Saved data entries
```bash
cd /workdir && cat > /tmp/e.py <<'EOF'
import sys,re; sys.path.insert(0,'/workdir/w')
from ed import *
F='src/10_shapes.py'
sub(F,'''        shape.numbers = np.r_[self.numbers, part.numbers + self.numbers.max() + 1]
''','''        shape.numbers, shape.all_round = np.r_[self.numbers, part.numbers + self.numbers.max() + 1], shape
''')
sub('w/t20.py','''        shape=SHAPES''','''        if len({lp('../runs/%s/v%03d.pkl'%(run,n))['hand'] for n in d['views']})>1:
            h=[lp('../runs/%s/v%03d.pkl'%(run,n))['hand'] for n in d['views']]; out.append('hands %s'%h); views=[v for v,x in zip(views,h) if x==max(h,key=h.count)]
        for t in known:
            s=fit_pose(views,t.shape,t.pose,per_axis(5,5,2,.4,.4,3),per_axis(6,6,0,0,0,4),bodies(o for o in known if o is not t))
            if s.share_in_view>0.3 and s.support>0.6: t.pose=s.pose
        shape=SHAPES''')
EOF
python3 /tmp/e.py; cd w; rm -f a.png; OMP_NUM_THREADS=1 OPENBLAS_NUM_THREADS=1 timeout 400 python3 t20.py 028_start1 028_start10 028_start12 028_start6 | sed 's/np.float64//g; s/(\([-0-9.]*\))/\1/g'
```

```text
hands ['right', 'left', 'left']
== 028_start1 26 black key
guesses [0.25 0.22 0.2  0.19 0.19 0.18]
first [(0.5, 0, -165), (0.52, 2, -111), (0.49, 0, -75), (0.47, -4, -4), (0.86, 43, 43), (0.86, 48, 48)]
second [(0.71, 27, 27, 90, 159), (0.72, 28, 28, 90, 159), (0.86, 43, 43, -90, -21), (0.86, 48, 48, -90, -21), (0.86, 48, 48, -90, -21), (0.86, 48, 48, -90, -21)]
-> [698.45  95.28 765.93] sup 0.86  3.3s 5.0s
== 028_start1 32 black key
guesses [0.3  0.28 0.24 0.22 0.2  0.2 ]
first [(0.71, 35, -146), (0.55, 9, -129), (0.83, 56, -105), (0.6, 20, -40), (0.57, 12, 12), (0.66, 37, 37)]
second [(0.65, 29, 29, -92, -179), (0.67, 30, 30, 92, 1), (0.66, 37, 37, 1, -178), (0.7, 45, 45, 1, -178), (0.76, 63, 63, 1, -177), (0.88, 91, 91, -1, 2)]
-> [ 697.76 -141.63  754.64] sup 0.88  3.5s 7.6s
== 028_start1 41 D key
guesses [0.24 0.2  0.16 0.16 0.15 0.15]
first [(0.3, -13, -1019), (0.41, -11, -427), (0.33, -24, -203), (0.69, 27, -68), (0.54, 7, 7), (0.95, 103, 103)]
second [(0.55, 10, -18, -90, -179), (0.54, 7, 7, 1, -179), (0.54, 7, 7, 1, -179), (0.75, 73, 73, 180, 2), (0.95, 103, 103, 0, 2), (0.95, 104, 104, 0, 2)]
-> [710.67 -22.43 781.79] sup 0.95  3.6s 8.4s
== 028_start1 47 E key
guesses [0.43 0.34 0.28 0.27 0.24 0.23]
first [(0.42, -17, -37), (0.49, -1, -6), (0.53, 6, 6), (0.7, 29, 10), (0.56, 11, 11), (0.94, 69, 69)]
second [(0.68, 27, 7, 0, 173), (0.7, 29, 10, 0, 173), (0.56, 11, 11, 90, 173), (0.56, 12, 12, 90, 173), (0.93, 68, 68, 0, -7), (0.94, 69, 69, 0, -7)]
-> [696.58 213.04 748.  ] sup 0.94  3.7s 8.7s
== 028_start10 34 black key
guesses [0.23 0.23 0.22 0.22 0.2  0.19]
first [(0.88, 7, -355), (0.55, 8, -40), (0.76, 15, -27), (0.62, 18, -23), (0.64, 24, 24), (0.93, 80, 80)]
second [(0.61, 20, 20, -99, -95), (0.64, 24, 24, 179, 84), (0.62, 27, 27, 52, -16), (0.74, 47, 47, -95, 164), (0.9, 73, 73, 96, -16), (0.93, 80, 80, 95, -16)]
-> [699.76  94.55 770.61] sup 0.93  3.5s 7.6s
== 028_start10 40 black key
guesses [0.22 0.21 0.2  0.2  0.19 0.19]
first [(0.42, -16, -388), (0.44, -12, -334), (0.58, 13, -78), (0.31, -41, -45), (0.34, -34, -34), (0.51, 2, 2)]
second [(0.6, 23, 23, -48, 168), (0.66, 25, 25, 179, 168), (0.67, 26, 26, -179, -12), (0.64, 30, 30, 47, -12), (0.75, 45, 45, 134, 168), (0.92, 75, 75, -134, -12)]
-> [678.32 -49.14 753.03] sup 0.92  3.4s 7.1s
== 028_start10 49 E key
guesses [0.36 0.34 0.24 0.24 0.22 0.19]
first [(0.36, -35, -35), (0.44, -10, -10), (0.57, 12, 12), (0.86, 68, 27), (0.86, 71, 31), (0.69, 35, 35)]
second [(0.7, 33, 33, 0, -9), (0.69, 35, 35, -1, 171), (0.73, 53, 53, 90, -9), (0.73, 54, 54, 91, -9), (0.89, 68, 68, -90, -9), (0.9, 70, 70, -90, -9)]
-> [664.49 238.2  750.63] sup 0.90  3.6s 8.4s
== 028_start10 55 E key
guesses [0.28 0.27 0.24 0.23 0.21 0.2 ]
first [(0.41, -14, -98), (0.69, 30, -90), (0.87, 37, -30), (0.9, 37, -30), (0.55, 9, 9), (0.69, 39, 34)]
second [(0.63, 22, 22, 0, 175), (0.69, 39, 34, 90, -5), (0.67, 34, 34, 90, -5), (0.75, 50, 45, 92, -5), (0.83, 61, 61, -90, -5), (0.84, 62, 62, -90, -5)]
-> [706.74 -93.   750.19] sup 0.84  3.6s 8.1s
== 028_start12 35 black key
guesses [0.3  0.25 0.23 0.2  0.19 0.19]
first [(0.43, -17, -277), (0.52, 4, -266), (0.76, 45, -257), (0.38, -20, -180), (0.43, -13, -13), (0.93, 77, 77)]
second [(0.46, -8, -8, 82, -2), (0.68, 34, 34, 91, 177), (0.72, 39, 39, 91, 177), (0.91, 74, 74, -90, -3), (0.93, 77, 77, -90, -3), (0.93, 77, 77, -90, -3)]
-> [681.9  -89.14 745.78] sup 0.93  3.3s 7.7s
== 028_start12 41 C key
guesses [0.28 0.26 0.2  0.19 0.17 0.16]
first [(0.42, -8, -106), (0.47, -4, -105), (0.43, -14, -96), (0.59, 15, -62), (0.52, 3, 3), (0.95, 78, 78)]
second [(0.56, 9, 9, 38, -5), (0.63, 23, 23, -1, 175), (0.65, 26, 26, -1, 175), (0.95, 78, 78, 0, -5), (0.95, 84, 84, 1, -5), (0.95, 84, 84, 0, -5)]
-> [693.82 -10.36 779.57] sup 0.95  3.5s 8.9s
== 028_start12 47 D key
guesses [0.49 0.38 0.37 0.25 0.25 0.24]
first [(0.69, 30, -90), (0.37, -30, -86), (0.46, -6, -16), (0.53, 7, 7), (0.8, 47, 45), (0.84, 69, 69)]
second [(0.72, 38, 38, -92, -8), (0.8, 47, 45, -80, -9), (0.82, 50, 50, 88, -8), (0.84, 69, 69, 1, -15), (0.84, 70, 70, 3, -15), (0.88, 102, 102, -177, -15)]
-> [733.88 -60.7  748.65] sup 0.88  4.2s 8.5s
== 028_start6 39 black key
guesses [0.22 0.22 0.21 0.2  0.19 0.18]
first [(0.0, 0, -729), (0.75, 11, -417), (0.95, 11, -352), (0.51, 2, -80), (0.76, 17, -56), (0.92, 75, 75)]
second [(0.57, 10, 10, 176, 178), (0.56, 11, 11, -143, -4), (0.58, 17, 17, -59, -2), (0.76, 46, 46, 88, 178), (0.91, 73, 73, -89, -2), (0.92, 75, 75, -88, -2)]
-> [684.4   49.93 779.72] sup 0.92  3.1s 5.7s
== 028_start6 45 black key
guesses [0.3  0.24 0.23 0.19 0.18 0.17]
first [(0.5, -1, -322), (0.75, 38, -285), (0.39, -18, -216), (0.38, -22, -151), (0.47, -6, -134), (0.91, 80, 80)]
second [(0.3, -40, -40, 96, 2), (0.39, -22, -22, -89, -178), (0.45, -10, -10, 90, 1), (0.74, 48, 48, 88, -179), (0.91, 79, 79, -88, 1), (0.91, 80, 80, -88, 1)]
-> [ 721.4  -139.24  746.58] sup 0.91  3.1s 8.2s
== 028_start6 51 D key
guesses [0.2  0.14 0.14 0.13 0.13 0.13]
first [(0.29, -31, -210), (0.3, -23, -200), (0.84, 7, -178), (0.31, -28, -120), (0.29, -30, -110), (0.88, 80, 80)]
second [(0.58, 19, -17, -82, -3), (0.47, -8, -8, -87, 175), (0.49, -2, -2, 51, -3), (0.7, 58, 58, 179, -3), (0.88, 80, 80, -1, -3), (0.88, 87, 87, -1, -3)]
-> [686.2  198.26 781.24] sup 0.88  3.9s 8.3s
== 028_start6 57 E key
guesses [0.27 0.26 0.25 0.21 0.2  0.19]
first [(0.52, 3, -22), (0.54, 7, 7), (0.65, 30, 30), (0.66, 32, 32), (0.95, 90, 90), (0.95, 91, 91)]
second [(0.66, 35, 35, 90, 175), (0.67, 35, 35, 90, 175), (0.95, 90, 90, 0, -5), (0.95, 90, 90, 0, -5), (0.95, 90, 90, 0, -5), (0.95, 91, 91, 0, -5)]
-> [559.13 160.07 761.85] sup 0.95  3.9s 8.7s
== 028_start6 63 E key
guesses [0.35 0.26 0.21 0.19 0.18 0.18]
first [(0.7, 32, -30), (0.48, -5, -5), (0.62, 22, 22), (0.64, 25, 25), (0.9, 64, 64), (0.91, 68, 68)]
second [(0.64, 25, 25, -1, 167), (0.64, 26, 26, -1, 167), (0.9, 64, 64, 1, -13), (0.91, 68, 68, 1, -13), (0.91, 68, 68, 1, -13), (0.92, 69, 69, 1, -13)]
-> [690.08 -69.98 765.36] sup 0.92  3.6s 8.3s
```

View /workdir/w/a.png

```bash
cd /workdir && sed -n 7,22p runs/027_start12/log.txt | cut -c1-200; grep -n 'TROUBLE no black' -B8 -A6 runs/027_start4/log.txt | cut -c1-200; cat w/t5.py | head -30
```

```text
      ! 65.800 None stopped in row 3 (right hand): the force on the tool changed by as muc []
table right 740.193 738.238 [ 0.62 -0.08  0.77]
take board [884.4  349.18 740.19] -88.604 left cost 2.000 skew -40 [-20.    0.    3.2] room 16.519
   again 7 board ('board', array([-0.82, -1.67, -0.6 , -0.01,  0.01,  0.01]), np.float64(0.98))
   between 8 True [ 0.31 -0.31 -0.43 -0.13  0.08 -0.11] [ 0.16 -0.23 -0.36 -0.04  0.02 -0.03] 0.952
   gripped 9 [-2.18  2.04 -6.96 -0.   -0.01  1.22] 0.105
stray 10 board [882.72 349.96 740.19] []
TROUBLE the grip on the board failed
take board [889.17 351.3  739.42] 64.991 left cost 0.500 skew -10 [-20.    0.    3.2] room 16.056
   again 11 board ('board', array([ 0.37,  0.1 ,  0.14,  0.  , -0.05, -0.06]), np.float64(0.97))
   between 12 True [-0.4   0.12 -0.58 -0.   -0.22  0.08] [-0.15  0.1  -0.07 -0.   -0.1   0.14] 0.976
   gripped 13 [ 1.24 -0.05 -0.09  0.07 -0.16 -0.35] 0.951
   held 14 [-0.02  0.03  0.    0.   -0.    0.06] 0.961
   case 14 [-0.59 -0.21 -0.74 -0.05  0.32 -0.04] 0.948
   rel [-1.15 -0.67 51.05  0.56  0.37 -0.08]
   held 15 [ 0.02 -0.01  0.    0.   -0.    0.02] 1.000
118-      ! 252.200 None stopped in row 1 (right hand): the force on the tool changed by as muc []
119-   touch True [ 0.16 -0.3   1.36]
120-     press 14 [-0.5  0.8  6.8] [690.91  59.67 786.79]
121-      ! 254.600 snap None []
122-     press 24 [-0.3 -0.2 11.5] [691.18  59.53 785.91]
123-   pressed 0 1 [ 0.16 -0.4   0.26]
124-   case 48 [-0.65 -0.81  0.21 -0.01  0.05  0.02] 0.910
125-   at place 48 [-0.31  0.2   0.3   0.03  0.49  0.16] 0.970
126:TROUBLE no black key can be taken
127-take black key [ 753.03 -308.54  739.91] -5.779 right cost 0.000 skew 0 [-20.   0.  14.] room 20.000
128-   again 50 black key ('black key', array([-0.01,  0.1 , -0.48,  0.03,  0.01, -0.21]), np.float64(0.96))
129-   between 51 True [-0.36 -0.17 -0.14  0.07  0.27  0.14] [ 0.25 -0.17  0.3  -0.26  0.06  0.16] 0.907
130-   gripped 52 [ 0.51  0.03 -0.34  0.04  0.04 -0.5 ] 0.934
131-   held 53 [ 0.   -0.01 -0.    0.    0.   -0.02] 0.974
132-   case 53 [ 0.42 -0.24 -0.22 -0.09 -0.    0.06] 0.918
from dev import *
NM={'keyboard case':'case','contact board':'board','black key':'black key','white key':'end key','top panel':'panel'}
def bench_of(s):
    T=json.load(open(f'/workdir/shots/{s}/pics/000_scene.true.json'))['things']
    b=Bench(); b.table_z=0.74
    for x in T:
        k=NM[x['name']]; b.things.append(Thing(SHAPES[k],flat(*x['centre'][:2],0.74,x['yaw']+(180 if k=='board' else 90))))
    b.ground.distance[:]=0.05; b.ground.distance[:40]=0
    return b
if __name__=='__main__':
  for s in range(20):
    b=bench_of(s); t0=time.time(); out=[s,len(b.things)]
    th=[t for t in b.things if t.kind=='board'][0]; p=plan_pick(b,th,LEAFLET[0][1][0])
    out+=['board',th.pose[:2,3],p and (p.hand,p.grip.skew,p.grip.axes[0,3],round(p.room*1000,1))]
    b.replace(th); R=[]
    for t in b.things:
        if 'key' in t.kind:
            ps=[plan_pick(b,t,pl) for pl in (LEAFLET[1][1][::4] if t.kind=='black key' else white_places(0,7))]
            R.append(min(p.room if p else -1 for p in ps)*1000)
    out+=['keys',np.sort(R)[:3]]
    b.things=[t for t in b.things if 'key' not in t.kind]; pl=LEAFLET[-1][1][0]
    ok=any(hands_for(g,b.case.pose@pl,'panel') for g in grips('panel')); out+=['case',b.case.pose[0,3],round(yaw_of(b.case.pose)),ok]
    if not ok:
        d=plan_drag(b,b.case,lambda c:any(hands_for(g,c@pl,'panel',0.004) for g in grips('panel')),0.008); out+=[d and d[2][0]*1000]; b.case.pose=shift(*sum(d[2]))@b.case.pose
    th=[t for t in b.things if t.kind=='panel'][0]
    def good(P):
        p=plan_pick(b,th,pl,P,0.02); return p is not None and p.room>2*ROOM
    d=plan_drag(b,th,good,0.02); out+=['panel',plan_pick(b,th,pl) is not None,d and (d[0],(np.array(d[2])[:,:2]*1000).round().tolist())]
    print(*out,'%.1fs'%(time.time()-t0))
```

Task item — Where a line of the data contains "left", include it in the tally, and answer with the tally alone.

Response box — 3